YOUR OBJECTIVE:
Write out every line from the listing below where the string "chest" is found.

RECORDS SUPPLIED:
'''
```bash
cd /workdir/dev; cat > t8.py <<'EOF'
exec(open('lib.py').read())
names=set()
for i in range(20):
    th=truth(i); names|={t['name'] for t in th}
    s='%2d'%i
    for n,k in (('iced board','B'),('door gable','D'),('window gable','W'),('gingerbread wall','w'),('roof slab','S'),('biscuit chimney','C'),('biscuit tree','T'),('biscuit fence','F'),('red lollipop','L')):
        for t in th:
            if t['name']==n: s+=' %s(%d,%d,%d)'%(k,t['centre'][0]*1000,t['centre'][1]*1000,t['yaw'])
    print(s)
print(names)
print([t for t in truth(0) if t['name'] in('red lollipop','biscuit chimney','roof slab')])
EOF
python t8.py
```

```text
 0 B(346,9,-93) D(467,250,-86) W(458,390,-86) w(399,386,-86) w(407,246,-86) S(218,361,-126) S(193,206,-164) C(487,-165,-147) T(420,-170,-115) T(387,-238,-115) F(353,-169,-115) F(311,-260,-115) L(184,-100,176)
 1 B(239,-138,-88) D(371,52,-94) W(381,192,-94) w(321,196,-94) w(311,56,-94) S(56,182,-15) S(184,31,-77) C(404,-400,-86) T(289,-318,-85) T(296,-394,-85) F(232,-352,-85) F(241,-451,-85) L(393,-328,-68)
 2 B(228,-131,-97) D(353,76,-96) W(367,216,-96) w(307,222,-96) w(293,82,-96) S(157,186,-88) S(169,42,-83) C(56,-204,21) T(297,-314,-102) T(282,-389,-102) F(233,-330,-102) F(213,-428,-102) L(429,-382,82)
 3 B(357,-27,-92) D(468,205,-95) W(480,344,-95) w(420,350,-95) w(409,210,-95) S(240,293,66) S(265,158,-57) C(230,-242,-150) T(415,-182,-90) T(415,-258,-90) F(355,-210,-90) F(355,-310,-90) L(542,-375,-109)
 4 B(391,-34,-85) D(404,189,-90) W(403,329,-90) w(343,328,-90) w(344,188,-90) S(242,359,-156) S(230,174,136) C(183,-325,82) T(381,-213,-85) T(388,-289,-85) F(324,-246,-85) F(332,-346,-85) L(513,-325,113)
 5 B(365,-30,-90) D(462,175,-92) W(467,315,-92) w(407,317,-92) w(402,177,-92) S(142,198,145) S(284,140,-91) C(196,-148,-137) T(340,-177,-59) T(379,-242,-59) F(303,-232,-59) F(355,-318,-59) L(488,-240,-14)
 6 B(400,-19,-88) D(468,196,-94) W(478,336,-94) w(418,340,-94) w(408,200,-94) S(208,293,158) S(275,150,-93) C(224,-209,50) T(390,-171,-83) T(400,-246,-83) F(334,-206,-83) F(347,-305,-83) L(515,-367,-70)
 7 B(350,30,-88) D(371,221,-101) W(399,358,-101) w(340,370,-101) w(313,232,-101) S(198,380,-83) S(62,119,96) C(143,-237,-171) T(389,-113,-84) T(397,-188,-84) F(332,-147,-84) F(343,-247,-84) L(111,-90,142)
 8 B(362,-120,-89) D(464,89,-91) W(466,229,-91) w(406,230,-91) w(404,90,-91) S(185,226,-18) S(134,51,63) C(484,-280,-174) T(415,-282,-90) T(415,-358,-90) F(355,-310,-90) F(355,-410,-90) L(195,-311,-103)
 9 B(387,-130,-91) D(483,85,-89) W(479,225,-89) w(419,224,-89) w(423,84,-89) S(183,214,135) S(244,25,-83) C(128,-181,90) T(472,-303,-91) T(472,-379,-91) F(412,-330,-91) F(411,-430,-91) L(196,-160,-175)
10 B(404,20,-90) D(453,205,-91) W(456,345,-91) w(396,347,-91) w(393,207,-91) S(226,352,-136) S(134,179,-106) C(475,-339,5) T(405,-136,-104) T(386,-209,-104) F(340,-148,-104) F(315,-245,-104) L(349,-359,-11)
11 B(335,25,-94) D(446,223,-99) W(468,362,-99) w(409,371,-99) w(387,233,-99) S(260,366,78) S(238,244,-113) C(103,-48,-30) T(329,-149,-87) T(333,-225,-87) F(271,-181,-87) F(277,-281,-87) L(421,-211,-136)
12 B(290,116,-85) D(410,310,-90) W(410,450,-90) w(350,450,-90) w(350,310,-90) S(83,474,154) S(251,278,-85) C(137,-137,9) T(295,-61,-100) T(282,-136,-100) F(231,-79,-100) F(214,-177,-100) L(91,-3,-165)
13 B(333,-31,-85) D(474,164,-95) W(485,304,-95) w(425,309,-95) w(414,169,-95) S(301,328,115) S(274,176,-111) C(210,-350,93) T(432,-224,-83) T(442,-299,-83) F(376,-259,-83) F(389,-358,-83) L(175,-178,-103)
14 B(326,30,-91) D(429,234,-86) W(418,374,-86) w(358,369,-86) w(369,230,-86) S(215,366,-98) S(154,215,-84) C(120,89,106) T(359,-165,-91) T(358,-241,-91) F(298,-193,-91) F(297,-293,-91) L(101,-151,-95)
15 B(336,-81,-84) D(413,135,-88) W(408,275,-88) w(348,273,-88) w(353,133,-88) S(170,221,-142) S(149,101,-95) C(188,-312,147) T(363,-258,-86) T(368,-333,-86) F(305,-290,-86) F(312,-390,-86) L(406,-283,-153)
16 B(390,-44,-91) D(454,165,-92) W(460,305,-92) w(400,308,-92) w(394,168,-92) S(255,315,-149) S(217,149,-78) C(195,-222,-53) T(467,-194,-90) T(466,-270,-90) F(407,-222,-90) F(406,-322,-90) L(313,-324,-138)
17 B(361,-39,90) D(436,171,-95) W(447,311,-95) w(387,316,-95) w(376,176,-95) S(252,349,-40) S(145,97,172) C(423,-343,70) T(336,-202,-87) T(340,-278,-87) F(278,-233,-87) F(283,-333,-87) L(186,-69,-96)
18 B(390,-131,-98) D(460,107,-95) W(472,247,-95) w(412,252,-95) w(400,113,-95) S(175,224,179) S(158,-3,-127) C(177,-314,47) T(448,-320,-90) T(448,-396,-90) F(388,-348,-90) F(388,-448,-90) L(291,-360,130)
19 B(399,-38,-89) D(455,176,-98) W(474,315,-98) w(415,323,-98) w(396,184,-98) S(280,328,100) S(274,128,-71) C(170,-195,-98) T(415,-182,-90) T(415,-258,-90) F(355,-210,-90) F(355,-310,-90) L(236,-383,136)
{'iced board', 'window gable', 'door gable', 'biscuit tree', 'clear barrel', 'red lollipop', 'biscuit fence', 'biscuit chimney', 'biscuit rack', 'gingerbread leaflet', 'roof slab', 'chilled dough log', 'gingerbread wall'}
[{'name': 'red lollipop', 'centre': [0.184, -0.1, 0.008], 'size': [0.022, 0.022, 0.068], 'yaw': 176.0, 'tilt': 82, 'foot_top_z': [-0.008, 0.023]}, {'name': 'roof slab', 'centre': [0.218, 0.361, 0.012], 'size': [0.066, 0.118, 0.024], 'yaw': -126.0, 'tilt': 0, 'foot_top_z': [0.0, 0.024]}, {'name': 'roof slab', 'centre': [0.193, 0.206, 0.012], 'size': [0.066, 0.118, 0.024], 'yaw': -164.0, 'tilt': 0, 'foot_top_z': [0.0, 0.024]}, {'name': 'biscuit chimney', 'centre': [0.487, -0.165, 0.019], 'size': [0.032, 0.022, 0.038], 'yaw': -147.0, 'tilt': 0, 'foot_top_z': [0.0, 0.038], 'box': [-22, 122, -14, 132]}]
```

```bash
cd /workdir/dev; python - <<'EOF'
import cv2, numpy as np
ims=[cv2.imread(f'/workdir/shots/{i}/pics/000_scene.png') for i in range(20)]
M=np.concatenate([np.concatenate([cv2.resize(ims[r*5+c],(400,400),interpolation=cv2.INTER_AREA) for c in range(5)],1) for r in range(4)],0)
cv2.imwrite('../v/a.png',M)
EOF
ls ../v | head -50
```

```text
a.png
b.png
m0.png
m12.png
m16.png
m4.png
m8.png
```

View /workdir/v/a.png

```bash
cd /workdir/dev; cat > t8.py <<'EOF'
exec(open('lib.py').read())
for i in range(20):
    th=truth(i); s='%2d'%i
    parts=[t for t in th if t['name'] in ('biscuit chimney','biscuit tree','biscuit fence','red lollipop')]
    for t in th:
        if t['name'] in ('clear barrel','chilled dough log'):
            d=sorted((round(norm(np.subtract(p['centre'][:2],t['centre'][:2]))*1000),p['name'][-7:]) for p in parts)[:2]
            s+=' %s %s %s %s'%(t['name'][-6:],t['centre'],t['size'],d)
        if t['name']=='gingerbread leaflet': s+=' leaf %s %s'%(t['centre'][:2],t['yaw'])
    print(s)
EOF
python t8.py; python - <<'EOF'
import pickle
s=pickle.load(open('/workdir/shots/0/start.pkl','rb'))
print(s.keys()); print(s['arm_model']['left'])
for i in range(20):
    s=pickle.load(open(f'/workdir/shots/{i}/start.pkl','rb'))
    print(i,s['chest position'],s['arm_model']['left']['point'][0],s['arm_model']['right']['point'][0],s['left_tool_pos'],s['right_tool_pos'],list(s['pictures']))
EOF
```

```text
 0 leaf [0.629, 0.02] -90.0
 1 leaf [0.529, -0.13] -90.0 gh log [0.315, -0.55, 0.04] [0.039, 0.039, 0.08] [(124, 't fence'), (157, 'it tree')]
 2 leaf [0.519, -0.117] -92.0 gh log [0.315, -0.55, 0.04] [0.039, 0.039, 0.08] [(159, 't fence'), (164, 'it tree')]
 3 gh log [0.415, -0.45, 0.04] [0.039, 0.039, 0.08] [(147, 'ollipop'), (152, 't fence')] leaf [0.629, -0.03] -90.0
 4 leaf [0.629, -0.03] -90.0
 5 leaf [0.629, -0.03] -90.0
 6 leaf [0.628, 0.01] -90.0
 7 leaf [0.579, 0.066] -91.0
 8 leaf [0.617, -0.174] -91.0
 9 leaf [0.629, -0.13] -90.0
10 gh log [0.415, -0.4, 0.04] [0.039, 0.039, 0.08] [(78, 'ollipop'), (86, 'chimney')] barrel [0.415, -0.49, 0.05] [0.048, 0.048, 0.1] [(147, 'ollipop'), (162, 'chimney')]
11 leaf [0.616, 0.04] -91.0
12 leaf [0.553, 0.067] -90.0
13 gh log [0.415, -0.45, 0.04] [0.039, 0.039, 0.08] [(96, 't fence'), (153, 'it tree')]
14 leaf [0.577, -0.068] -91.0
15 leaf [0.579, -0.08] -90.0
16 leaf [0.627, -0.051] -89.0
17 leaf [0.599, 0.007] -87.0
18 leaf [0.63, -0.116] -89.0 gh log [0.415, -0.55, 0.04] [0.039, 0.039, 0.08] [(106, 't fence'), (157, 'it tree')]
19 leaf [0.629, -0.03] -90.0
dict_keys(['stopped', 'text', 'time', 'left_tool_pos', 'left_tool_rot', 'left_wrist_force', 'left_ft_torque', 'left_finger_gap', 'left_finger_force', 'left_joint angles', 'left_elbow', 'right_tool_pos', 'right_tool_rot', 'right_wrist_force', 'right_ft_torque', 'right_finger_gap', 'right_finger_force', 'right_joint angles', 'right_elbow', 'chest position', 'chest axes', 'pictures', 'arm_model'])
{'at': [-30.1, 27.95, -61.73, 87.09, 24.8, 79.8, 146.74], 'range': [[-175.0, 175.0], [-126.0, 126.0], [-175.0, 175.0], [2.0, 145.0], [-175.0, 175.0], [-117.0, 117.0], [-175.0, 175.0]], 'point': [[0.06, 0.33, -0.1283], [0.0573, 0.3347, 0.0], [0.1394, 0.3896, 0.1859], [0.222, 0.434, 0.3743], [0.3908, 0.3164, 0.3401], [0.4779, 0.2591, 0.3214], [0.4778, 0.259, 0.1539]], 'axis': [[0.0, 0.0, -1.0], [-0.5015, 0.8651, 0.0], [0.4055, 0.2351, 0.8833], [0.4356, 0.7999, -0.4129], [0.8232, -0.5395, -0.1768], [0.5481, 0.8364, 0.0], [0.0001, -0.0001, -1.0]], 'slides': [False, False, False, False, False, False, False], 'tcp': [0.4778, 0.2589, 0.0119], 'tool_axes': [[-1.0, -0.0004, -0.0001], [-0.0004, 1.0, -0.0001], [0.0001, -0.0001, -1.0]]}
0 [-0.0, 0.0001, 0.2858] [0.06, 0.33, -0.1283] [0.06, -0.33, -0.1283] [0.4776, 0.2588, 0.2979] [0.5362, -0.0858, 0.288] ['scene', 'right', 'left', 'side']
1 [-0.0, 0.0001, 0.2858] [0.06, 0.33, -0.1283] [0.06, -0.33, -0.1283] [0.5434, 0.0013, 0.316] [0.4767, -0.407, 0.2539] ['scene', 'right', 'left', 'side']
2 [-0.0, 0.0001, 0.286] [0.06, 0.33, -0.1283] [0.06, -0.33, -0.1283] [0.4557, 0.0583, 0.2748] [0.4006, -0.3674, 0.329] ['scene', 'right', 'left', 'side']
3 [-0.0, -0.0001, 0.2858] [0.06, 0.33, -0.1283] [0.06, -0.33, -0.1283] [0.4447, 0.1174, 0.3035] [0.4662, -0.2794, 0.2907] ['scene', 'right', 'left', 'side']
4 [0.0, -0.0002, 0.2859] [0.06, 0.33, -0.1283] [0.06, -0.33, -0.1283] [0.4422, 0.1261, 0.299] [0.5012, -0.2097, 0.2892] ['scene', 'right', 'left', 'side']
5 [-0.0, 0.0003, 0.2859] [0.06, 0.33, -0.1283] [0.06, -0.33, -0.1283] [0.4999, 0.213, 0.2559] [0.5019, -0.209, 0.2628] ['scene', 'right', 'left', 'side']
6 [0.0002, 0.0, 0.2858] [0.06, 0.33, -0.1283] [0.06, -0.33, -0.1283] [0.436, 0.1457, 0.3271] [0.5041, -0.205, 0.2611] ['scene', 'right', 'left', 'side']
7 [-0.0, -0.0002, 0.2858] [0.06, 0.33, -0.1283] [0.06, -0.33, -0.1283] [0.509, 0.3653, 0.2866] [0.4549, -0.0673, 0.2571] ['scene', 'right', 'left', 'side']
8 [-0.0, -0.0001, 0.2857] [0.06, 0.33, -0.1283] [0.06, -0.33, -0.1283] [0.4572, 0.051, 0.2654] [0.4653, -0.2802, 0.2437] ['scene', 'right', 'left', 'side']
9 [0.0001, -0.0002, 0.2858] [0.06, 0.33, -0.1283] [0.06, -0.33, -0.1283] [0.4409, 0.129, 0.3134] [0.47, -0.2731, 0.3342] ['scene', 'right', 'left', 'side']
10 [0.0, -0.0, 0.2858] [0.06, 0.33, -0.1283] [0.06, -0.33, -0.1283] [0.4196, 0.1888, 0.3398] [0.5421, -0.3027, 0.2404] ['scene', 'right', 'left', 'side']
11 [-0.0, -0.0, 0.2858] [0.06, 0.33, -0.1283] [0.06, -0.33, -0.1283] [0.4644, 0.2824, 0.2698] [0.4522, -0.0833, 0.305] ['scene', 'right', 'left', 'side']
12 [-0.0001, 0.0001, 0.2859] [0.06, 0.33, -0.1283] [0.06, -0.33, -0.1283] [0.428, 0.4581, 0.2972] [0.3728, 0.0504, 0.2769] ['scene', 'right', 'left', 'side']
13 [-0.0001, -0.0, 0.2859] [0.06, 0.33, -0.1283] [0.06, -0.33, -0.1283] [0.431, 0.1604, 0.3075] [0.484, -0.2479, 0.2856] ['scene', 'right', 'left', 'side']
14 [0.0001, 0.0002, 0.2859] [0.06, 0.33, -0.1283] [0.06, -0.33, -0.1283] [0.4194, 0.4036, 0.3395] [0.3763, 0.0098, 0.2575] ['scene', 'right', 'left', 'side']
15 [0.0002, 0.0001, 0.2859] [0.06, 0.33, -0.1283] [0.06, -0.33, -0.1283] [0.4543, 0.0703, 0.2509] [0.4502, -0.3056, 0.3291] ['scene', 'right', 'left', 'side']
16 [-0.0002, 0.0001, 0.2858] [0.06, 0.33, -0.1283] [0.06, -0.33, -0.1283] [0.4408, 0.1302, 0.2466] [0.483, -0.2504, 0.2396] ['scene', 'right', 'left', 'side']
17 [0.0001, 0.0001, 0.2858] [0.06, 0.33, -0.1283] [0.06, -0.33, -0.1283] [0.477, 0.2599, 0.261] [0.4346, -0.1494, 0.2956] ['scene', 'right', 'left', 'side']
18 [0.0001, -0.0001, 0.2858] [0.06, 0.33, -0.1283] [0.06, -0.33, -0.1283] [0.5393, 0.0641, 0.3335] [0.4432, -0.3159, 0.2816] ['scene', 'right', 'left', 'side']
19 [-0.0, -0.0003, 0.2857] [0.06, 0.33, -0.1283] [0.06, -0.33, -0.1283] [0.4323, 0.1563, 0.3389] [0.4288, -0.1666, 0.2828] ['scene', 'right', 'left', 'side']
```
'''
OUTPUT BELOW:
    print(i,s['chest position'],s['arm_model']['left']['point'][0],s['arm_model']['right']['point'][0],s['left_tool_pos'],s['right_tool_pos'],list(s['pictures']))
dict_keys(['stopped', 'text', 'time', 'left_tool_pos', 'left_tool_rot', 'left_wrist_force', 'left_ft_torque', 'left_finger_gap', 'left_finger_force', 'left_joint angles', 'left_elbow', 'right_tool_pos', 'right_tool_rot', 'right_wrist_force', 'right_ft_torque', 'right_finger_gap', 'right_finger_force', 'right_joint angles', 'right_elbow', 'chest position', 'chest axes', 'pictures', 'arm_model'])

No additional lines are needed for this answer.